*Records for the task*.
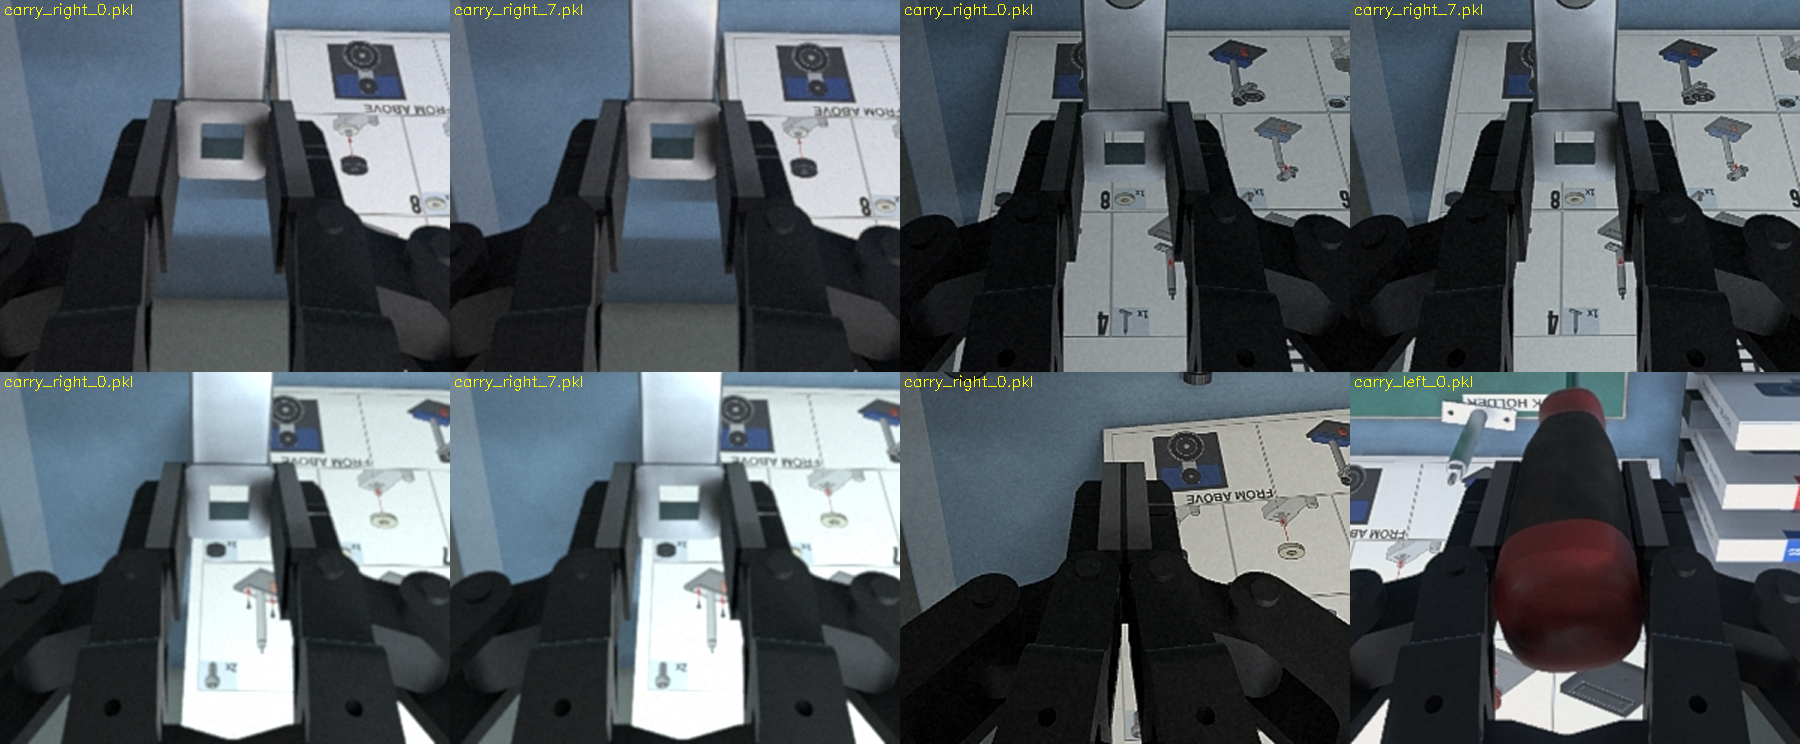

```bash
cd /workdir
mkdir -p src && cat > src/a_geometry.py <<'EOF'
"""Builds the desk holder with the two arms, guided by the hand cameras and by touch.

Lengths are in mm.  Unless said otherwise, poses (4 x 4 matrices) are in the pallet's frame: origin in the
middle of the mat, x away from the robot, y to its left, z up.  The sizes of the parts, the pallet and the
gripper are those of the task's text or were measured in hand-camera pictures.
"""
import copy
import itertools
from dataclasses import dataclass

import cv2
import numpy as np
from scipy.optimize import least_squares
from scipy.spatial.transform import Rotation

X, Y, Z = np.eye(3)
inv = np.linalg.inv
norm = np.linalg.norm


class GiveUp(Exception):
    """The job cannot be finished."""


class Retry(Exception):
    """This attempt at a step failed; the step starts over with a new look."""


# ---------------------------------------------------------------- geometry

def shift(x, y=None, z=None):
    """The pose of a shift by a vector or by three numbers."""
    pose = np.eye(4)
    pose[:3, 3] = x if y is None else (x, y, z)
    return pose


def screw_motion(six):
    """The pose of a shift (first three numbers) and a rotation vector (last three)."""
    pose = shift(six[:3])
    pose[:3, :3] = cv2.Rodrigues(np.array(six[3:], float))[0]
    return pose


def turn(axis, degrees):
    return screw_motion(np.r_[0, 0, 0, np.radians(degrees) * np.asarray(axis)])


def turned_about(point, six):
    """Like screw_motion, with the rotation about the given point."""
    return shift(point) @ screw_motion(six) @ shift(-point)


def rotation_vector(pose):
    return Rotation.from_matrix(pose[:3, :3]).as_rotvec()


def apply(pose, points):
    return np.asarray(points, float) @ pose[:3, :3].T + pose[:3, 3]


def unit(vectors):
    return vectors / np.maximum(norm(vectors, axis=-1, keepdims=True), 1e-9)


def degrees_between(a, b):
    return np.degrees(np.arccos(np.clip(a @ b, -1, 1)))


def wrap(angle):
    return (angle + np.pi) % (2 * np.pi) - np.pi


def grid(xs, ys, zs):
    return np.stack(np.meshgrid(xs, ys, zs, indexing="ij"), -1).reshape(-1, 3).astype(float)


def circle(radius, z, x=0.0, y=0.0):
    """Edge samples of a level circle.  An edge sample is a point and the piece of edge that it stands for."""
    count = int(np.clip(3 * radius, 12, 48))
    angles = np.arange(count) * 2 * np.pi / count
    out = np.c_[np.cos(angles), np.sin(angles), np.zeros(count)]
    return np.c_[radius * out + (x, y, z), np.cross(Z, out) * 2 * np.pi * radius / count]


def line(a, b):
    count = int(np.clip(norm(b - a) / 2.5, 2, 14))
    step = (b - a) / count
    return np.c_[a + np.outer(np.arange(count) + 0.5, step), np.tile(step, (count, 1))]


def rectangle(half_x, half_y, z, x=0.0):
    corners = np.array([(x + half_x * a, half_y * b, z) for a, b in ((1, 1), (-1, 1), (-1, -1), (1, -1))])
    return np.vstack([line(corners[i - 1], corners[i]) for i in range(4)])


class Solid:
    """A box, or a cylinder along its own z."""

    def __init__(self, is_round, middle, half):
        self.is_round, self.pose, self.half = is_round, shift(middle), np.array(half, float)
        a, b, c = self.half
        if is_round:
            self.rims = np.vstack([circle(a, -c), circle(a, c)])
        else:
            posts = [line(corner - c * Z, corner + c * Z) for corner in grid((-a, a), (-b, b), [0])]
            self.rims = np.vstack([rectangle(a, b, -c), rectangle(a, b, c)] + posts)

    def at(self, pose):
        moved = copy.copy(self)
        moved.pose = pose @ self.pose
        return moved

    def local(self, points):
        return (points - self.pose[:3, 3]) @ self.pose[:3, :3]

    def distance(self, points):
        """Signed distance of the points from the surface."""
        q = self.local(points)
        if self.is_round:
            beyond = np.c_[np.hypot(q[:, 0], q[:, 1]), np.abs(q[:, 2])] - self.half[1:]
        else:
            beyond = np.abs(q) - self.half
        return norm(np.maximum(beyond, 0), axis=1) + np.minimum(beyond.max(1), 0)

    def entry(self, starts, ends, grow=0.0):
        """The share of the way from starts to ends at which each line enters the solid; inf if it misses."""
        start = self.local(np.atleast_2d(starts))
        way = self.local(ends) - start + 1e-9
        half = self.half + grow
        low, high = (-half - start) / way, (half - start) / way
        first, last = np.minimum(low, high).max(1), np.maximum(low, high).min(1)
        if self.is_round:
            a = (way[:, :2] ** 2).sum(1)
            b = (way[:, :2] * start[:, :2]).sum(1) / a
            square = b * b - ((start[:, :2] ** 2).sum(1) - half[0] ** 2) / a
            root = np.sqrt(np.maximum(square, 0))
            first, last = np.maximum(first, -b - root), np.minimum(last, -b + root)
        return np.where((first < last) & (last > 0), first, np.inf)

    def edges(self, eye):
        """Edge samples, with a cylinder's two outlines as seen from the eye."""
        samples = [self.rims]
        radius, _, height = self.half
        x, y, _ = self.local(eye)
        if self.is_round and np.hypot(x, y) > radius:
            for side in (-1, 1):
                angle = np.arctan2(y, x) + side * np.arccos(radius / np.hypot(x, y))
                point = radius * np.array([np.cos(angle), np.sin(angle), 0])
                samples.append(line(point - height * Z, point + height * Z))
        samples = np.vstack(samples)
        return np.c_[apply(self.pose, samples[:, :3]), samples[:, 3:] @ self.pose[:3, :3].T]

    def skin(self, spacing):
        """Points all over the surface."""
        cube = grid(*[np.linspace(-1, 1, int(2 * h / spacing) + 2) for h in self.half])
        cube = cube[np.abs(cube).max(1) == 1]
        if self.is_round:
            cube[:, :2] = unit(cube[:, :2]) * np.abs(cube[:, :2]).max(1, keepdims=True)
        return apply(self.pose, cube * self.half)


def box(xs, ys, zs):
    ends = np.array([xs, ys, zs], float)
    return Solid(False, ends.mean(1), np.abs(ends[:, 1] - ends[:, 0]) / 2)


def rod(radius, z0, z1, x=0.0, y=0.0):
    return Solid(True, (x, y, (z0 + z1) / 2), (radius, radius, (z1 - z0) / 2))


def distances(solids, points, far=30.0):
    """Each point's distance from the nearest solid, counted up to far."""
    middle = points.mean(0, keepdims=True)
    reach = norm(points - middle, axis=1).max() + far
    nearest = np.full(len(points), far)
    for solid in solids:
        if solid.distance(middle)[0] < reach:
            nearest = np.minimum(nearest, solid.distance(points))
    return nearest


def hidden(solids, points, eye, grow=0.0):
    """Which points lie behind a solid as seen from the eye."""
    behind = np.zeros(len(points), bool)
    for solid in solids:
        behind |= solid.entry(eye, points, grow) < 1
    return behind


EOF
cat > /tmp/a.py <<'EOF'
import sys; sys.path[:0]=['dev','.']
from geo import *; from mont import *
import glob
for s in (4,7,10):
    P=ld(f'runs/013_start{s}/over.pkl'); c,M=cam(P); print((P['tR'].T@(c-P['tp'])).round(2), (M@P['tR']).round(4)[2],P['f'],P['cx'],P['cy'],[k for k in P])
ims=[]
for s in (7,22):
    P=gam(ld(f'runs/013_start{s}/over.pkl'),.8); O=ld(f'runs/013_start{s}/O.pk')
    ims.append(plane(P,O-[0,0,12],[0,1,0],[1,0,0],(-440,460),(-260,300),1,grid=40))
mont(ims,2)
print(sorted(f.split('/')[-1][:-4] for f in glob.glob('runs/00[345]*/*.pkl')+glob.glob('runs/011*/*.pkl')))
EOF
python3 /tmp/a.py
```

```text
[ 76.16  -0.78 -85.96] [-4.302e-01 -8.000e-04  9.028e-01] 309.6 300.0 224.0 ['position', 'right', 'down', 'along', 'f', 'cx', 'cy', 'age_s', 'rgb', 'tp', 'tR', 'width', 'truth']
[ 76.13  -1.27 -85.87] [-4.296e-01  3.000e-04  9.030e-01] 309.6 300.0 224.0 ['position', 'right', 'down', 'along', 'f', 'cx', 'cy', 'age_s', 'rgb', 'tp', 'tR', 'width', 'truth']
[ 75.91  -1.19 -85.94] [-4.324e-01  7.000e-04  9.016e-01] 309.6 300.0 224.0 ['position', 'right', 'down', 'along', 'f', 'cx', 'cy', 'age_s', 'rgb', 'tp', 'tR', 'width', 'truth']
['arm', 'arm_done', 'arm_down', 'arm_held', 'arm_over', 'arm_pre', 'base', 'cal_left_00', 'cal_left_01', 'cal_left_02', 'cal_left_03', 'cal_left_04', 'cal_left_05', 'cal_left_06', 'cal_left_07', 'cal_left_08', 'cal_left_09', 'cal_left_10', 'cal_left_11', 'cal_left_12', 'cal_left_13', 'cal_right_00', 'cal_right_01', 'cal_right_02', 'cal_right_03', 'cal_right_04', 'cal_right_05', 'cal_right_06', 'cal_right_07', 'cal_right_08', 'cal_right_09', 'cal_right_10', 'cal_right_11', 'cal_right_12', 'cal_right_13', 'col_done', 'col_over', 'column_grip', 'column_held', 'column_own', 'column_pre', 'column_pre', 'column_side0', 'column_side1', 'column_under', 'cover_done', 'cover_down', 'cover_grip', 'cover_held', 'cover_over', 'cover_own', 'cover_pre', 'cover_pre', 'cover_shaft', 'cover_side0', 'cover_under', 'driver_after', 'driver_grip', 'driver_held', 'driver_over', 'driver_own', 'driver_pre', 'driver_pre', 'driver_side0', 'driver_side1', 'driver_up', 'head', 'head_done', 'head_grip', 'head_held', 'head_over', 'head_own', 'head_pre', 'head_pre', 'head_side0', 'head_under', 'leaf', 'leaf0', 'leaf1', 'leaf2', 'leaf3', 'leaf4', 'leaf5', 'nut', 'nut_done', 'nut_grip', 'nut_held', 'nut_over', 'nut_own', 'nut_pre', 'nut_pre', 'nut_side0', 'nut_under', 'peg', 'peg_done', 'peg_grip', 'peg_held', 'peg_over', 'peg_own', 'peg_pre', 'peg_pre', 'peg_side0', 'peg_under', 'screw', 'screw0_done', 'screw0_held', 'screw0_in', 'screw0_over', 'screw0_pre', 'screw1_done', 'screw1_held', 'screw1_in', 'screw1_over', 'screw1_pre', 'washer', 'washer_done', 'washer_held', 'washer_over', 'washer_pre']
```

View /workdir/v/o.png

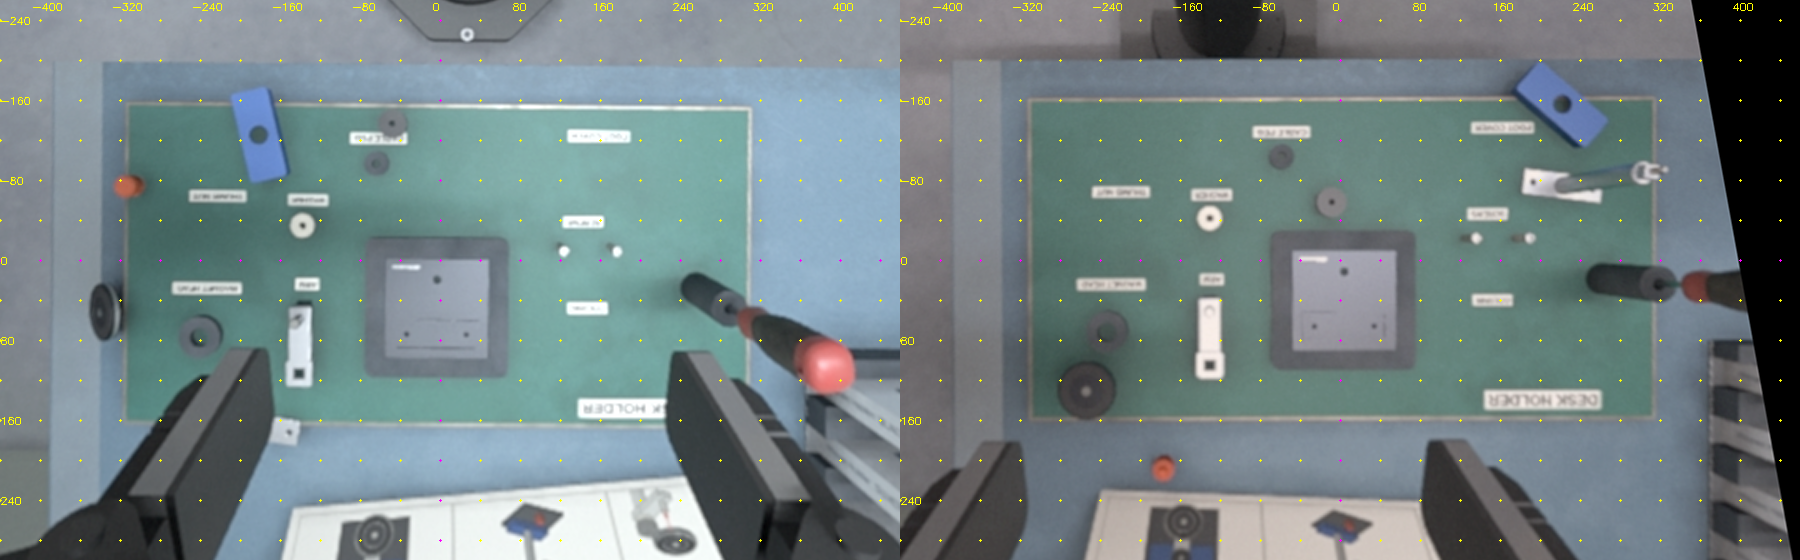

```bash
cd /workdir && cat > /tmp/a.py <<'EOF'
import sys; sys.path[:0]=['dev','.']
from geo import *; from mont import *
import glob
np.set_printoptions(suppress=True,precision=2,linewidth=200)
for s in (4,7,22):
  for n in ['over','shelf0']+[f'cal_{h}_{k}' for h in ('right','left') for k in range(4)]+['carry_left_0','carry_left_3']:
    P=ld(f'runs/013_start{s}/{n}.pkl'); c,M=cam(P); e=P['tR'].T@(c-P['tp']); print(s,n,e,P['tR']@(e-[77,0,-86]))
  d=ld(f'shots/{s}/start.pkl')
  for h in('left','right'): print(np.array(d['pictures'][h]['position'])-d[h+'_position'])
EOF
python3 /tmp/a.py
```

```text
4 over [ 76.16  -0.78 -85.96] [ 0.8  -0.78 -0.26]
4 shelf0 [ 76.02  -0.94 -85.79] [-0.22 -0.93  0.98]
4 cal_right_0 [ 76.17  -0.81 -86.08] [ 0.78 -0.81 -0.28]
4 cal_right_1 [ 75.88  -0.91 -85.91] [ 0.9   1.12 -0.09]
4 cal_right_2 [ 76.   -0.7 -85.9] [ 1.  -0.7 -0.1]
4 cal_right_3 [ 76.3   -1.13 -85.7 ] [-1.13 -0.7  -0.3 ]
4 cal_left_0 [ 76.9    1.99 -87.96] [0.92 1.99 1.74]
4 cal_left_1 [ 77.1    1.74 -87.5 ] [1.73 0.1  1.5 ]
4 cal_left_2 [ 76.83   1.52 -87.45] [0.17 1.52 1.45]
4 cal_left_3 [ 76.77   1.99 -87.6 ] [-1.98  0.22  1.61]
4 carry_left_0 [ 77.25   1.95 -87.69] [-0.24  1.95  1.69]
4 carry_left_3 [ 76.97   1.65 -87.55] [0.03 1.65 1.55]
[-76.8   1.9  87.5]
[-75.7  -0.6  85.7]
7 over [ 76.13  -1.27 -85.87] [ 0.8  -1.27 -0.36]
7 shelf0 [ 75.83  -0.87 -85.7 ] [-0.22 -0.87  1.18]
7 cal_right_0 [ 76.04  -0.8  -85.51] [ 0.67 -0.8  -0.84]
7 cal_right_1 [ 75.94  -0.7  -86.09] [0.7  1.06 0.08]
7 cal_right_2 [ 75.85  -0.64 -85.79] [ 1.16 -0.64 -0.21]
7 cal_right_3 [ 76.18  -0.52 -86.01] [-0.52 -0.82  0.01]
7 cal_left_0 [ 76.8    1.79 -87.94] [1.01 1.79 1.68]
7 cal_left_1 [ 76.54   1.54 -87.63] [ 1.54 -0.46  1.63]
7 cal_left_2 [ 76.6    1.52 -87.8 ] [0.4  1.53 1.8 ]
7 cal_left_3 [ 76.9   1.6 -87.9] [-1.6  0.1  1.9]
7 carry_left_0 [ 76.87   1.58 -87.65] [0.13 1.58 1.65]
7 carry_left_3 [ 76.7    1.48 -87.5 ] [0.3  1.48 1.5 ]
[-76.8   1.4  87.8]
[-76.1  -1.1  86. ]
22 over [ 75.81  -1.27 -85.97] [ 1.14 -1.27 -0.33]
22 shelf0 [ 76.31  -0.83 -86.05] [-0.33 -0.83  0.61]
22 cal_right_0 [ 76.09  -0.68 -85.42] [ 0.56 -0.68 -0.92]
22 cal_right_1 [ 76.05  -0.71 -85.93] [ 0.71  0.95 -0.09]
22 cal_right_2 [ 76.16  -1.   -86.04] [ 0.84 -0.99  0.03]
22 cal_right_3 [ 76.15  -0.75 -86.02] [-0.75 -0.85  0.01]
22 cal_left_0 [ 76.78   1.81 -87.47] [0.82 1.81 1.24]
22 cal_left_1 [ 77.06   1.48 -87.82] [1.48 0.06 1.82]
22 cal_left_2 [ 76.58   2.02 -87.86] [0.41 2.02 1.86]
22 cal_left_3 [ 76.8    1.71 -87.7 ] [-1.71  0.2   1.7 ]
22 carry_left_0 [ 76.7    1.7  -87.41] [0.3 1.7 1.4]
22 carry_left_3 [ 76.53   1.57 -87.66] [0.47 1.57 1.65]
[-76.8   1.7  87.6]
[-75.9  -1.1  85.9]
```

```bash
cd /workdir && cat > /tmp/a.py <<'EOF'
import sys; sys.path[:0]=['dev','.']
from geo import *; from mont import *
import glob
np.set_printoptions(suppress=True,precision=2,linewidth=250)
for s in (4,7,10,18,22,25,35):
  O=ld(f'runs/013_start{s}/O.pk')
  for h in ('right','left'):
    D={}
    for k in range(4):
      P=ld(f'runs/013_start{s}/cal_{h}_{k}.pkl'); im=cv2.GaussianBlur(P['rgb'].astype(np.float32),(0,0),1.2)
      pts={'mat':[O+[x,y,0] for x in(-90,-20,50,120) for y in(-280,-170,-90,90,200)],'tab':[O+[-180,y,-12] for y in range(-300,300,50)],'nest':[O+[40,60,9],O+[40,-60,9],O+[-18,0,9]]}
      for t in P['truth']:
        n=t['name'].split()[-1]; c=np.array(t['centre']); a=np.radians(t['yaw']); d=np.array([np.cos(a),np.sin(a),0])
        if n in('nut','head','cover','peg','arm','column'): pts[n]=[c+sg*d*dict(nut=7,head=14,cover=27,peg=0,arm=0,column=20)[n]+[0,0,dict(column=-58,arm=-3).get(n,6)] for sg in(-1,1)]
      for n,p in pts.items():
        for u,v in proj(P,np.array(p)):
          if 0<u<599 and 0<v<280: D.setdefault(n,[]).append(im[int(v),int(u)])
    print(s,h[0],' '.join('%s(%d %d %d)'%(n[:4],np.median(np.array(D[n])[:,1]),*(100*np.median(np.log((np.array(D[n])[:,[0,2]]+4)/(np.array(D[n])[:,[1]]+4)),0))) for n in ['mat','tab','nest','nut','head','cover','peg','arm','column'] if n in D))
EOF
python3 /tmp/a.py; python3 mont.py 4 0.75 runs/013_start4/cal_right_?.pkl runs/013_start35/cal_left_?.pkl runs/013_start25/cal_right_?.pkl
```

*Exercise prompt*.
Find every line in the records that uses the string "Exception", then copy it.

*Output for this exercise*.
class GiveUp(Exception):
class Retry(Exception):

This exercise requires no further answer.